Praveen Fernandes | March 31, 2020

Why is this interesting? - The Owl Edition

On vision, vulnerability, and blind spots

Recommended Products

On Earth We're Briefly Gorgeous: A Novel
On Earth We're Briefly Gorgeous: A Novel

A first novel by a poet, structured as a letter from a Vietnamese-American son who is a writer to a mother who cannot read. The book is a meditation on the limitations of words and explores the distances immigrants travel, both physically and symbolically.

Praveen Fernandes (PF) is my brother-in-law and a previous WITI contributor (the very excellent Stamps Edition). His bio is far longer than I could list here, but briefly, he’s a lawyer, advocate, former Obama administration appointee, and art lover. - Noah (NRB)

Praveen here. In the winter of 2014, snowy owls, which normally inhabit the arctic tundra, were spotted in a number of major East Coast cities. The theory is that these owls were driven south because climate change had disrupted their usual food sources. One displaced owl in particular captivated our nation’s capital city, perching upon a ledge near The Washington Post headquarters. It was massive, majestic, and frequently Instagrammed. When it wasn’t being a social media darling, it presumably found plentiful urban rodents to keep itself fed.

Until it was hit by a city bus.

Why is this interesting?

It was surprising to many that an owl could be hit by a large and slow-moving vehicle, as owls are known for their sharp vision. But it’s a specific type of visual acuity. As Ellen Paul, Executive Director of the Washington Ornithological Council explained to The Washington Post, owls are raptors (as are falcons, hawks, eagles, etc), and raptors have excellent forward vision, but poor peripheral vision:

It’s got to be very accurate . . . It’s going to swoop down and pick up an animal that may be moving. It has to be able to see and focus and lock on to the animal. And it’s not going to notice . . . what’s coming at it from the side.

And this, as I remembered from a college evolutionary biology course, makes sense. Eye placement and vision explains a lot about where an animal exists within a food chain.  According to the Museum of Osteology:

Eyes that face forward on a skull suggest a predator. Forward facing eyes allow for binocular or stereoscopic vision, which allows an animal to see and judge depth. Predators need this depth perception to track and pursue prey . . . . [E]yes that are located on the side of its head would suggest a prey animal. Side eye placement allows for greater peripheral or side vision. This allows the animal to see predators approaching from the side as well as from behind. This vision is very important for protecting an animal when it is grazing or feeding. 

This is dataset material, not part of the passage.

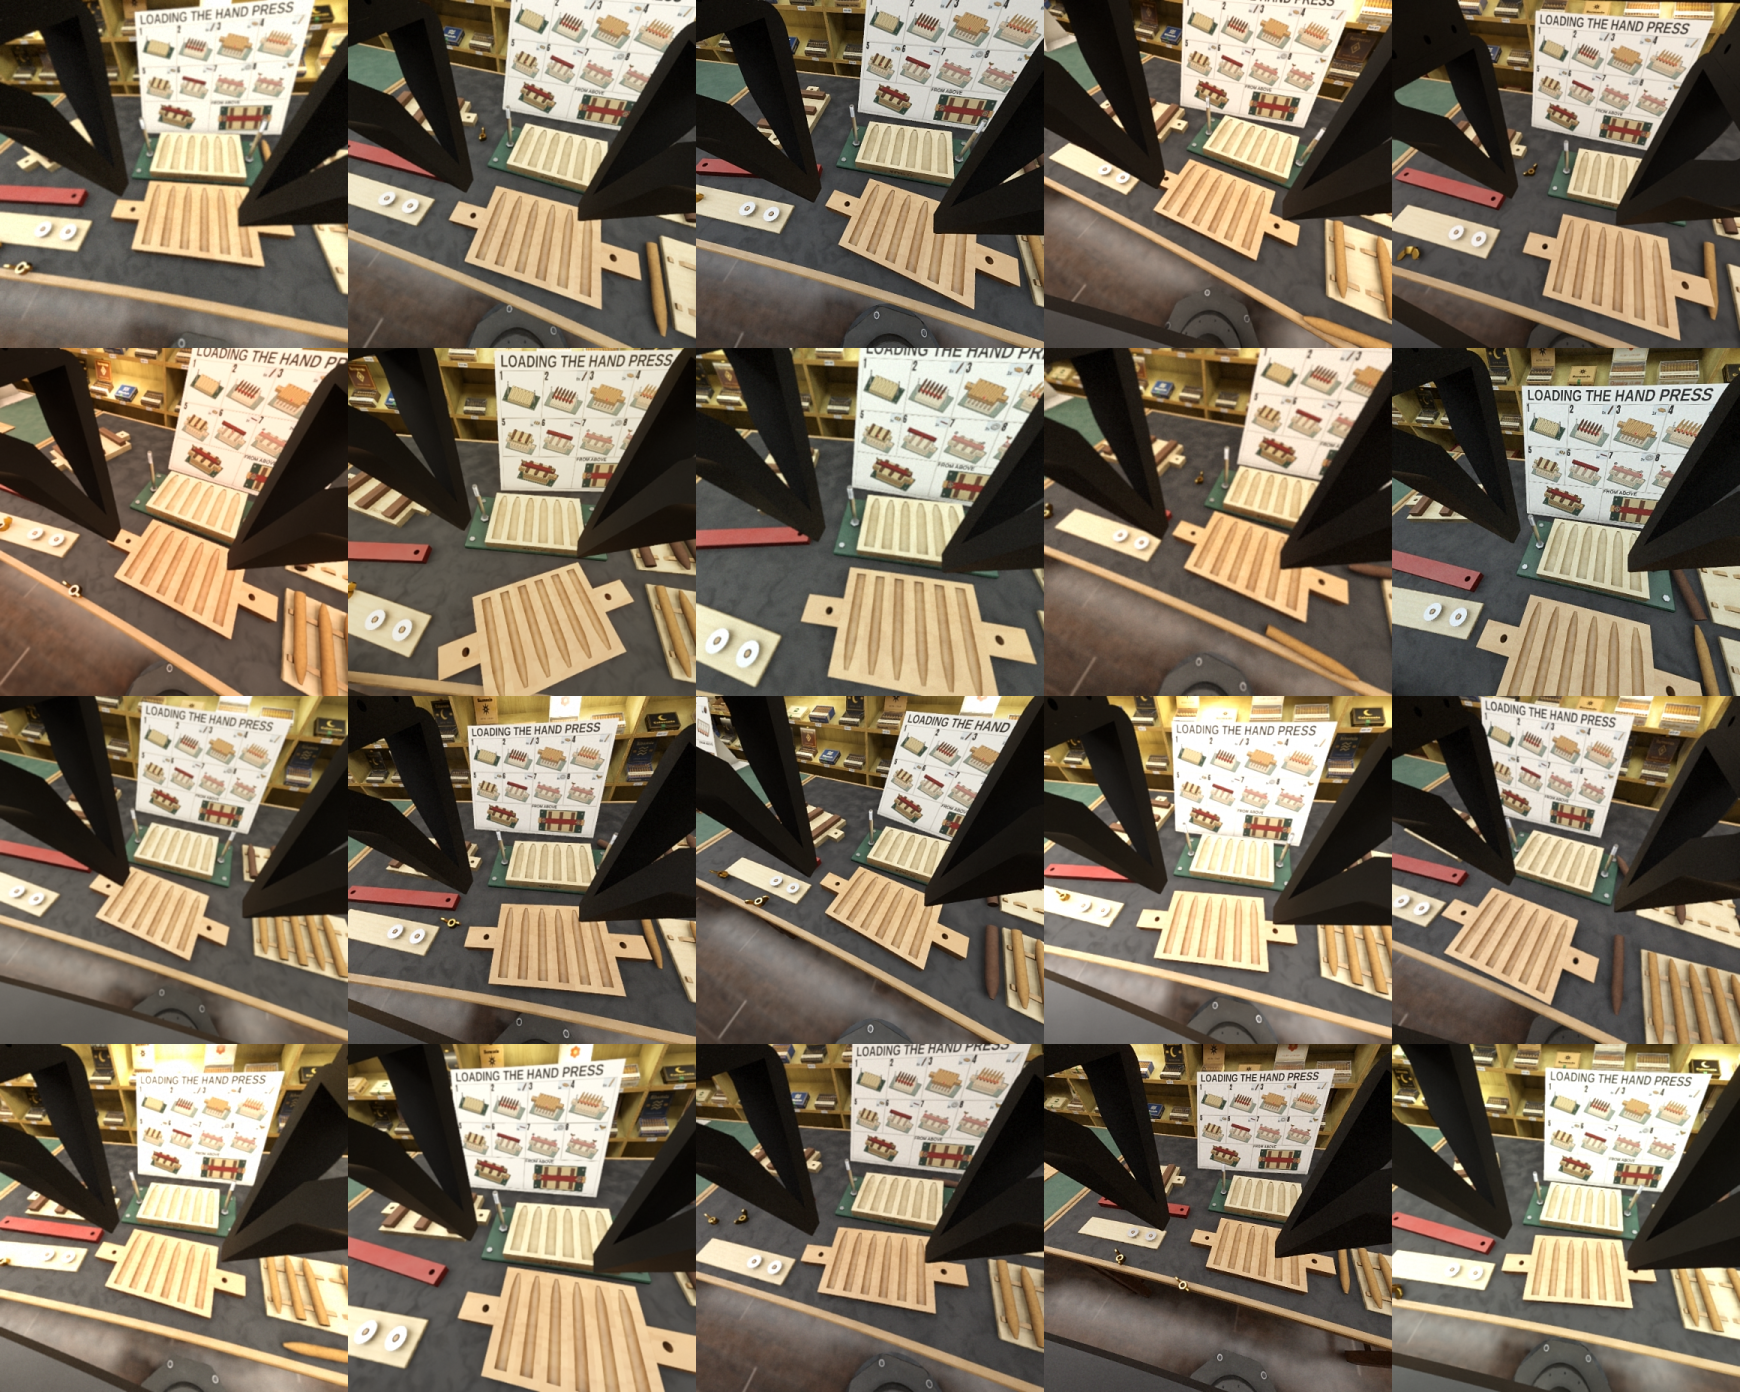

Think of an owl versus a rabbit. The latter has eyes on the sides of its head, with a broad range of peripheral vision, as well as ears that can move and rotate to capture the sounds of approaching predators; but it doesn’t have the long-distance, sharp, focused vision of an owl. And it’s not just eye placement within a skull, but also the density of eye cells, and retinal rod placement within owl eyes that seem to provide extremely detailed forward vision. The trade-off is poor peripheral vision.  In short, this owl was not built to worry about risks from the side, even slow-moving risks, as there is a very limited bus schedule in the arctic tundra. Raptor eyesight was designed for seizing small and fast prey, not for avoiding harm.

The discussion above describes evolutionary, structural differences in animals, which occur over many generations of genetic selection and shaping. But my mind strayed from science---in part because I was quickly out of my depth---and I began to think about behavioral adaptations and humans. Not the evolutionary changes that happen over generations, but rather the behavior of individual organisms in reaction to their individual environments.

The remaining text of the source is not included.